Время шло, а Носков все не возвращался. Наступила ночь. В лесу стало темно, хоть глаз коли. И я побоялся снова выходить за дверь. Прислушиваясь к шорохам за стеной, я уже всерьез начинал волноваться и за Носкова.
Вероятно, он ушел далеко, и ночь его застала в дороге. Не рискуя заблудиться, он остался ночевать где-нибудь под кустом. Сидит сейчас в холоде, не смея пошевелиться. Ведь и ружье не надежная защита в кромешной темноте. Не прицелишься, если вздумает подойти медведь. И мошка ест его поедом. От нее плащом «болонья» не спасешься. Вспомнилось мне, что и «антикомарина» Юрий взял с собой немного: только чтобы хватило до возвращения к вечеру.
Ночь достигла апогея. С реки доносились шлепки по воде: медведи вышли глушить рыбу. У меня начала возгораться надежда, что опасность обойдет меня стороной. Увлекшиеся рыбалкой звери вряд ли рискнут приблизиться к пропахшей дымом избе. Но по мере того как светлело за полиэтиленовым окошком, я все сильнее переживал за Носкова.
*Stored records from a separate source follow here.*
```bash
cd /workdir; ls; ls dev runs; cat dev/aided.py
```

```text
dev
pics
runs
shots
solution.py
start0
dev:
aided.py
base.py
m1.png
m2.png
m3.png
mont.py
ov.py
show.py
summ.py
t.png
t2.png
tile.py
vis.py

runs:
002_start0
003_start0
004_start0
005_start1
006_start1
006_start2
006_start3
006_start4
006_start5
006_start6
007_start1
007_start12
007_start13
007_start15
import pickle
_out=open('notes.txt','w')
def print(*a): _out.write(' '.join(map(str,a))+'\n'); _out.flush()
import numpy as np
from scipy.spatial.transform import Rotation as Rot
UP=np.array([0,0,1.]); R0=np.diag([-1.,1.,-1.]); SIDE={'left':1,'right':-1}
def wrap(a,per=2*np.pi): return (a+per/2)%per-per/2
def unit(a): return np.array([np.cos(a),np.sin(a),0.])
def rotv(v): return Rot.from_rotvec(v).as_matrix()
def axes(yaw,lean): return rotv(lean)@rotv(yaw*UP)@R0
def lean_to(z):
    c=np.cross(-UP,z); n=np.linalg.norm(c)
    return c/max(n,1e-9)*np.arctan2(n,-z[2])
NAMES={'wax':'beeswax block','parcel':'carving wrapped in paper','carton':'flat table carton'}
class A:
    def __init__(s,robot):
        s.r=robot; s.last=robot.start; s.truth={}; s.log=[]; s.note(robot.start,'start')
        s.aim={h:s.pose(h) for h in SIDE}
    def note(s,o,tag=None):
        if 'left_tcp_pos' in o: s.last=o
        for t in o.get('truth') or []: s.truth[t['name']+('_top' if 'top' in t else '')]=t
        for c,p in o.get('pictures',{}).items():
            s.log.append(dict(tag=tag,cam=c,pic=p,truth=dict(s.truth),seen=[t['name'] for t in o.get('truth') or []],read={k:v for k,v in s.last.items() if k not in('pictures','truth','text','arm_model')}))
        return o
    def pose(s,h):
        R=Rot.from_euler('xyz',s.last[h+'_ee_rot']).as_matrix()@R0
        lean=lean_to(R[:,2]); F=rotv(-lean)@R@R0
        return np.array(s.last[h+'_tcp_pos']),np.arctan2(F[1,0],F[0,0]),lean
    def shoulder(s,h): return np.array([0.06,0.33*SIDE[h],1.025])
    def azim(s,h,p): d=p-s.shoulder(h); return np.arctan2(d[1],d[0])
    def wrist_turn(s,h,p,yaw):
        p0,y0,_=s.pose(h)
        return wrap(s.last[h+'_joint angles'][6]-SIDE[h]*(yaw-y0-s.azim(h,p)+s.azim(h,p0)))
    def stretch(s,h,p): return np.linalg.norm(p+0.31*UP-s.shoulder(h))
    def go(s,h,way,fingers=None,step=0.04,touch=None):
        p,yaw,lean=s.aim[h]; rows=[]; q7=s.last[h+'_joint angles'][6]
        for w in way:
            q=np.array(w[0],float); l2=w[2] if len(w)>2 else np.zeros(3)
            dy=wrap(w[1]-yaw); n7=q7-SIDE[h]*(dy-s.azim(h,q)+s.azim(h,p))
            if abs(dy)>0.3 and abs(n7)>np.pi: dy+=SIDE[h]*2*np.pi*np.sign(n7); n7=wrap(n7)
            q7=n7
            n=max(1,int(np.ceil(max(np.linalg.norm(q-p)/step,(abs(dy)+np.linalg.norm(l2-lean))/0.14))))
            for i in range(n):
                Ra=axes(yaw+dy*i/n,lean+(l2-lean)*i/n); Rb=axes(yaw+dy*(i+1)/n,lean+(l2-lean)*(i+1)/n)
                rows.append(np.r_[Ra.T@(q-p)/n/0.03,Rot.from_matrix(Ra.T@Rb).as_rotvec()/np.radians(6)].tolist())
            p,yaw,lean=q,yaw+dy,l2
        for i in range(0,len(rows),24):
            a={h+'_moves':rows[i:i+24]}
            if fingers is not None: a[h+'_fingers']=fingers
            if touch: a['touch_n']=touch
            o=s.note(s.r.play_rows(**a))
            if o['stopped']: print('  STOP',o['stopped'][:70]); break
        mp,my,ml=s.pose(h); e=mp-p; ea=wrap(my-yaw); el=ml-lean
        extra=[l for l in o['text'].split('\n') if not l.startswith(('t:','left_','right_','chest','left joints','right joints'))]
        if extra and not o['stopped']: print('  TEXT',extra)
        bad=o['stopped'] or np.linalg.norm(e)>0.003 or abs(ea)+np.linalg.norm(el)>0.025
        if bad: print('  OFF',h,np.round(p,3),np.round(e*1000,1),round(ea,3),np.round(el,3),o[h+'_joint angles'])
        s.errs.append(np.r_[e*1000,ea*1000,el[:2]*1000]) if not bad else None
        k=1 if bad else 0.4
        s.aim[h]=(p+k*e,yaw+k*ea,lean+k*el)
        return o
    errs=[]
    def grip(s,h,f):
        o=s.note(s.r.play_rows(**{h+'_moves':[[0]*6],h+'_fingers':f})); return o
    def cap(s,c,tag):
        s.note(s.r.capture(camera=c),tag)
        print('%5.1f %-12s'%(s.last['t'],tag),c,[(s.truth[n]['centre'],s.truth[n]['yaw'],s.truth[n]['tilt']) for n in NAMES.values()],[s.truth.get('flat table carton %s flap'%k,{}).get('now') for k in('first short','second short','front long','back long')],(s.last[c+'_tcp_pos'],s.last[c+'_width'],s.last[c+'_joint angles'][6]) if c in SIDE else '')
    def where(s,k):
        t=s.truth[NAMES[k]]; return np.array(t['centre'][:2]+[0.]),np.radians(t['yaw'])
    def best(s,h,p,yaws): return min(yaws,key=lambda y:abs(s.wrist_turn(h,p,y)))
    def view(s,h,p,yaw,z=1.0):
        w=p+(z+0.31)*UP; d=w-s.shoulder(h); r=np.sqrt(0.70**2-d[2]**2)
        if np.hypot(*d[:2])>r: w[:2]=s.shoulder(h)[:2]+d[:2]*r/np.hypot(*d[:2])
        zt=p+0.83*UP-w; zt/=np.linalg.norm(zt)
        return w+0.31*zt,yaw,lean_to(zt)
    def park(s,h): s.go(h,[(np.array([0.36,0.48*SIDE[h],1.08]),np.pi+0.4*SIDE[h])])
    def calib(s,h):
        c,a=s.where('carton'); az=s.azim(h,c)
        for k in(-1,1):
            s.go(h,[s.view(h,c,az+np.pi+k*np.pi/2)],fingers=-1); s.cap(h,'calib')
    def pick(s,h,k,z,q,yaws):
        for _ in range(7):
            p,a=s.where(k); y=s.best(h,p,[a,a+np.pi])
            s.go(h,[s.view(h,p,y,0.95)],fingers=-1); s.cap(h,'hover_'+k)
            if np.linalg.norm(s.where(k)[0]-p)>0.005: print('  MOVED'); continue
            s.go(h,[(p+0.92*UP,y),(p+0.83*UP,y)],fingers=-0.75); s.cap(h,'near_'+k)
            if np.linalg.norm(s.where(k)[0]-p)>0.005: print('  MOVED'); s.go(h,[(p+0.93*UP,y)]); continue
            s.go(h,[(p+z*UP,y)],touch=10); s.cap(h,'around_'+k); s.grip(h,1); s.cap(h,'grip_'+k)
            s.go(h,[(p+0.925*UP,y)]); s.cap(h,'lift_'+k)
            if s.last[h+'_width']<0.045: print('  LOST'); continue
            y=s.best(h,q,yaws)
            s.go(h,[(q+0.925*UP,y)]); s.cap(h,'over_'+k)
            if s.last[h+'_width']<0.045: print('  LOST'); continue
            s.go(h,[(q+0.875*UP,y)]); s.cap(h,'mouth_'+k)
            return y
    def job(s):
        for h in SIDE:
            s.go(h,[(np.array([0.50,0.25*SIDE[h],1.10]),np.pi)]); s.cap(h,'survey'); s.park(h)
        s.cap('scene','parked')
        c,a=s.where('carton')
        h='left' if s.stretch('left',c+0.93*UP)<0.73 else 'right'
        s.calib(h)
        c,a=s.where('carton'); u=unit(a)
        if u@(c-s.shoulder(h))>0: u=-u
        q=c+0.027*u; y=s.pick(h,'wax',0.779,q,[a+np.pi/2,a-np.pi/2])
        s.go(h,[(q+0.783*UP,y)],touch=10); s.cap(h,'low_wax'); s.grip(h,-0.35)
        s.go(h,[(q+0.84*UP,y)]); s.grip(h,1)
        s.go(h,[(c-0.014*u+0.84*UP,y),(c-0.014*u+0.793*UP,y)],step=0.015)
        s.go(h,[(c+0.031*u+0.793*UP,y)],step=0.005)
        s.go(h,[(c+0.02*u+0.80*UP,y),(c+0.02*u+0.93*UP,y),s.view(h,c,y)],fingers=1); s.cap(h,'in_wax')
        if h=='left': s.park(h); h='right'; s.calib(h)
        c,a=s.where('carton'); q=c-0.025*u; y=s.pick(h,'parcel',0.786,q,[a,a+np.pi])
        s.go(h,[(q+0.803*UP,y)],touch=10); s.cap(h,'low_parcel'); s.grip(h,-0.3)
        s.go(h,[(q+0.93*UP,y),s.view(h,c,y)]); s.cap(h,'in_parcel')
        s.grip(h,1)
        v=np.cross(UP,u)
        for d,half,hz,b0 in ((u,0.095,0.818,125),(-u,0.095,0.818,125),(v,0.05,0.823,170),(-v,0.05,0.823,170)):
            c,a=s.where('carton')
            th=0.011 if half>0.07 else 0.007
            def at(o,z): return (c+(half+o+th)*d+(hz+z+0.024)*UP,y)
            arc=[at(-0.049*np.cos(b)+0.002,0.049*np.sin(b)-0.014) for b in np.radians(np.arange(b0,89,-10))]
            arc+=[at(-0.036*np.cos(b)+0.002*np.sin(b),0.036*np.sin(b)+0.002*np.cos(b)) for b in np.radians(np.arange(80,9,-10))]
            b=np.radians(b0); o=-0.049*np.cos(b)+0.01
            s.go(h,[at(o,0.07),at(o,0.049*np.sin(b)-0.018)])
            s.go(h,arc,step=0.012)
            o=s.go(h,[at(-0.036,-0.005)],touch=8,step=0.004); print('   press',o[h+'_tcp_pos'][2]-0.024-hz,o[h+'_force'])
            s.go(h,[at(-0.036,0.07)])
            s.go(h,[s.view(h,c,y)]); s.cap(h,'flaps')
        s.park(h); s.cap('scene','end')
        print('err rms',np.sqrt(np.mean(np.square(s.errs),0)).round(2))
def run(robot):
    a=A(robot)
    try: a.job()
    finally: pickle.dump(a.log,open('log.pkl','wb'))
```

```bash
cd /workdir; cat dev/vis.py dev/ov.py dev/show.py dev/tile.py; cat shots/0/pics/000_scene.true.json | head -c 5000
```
Вот уж и совсем рассвело, настолько, что он должен был бы и явиться, если где-то пережидал темноту. Встало солнце. Его тугие лучи пучком забили через мутное оконце. Облако комаров радостно роится в нем, наполняя избу родным гулом. Я не встаю с нар, мучительно думая, что делать. Несомненно, с Носковым произошло что-то серьезное. Иначе бы он давно пришел. Его могло затянуть в затор при переходе через реку. Он мог подвернуть ногу, да и медведь мог задрать его. А может, лежит где-то окровавленный, но где искать. Он не сказал даже, в какую сторону пошел...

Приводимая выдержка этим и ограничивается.